A Workout Plan for Leaner, Tighter Abs
The abdominals are a popular focus for workout enthusiasts, as a sculpted midsection can be very impressive. Besides the obvious visual benefits, a toned abdomen will help you stay at a healthy weight and avoid the risks associated with obesity. So, how do you maximize the results you receive from your next abs workout?
Cardio: 15 minute sets, 3 sets a day
The best stomach exercises in the world will not be nearly as effective if you do not combine them with some form of cardio. It takes a concentrated effort to burn fat along with firming up the abdomen muscles, and one without the other is only half the battle. Cardio exercises can be fun and convenient because many of them do not require any equipment.
- Walking or Running: Walking or running in place, around the block, or up and down stairs are just some examples of cardio movements.
- Bike Riding: You can add variety by doing aerobics or riding a stationary bicycle.
- Dancing: Dancing is also a great way to burn calories.

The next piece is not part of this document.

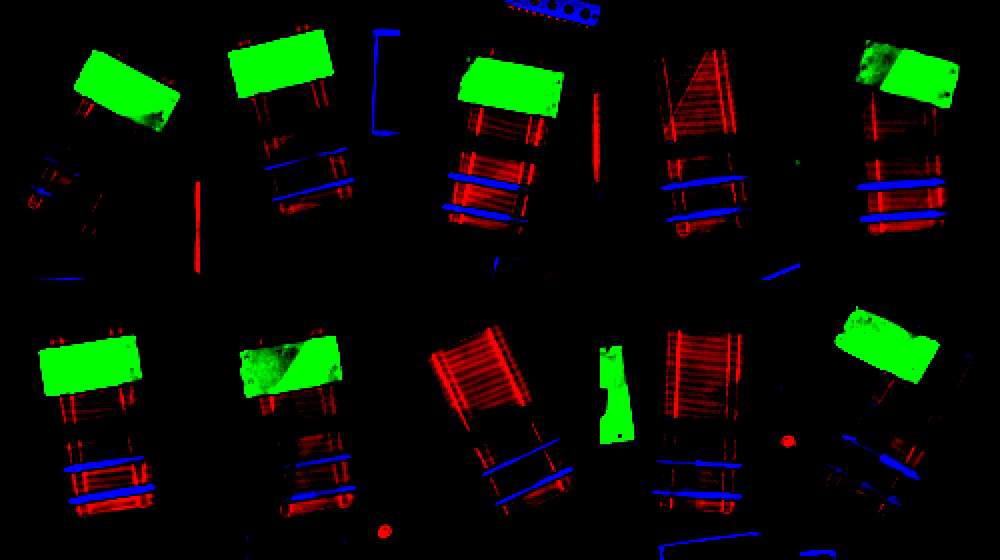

To boost the effects of your cardio program, try doing 10 to 15 minute sets of cardio exercises throughout the day. In total, you should be getting anywhere from 30 to 45 minutes of high intensity cardio for the day, four to five days a week, but by splitting them up into two or three smaller sessions, you will keep your metabolism at higher levels, burning much more fat in the process.
Flex and Tighten: at Home or at Work!
During your workouts, try to flex and tighten your abs while you are performing other exercises. Also, when you are waiting in between sets, flex your midsection and you will notice that the definition will be more apparent over time. You do not have to be working out to enjoy the effects of abs-flexing. You can do the same thing when you are sitting at work, while watching television, or even in a movie theatre. It is important to note that you do not want to hold your breath or contract your stomach so tightly that you interfere with proper breathing.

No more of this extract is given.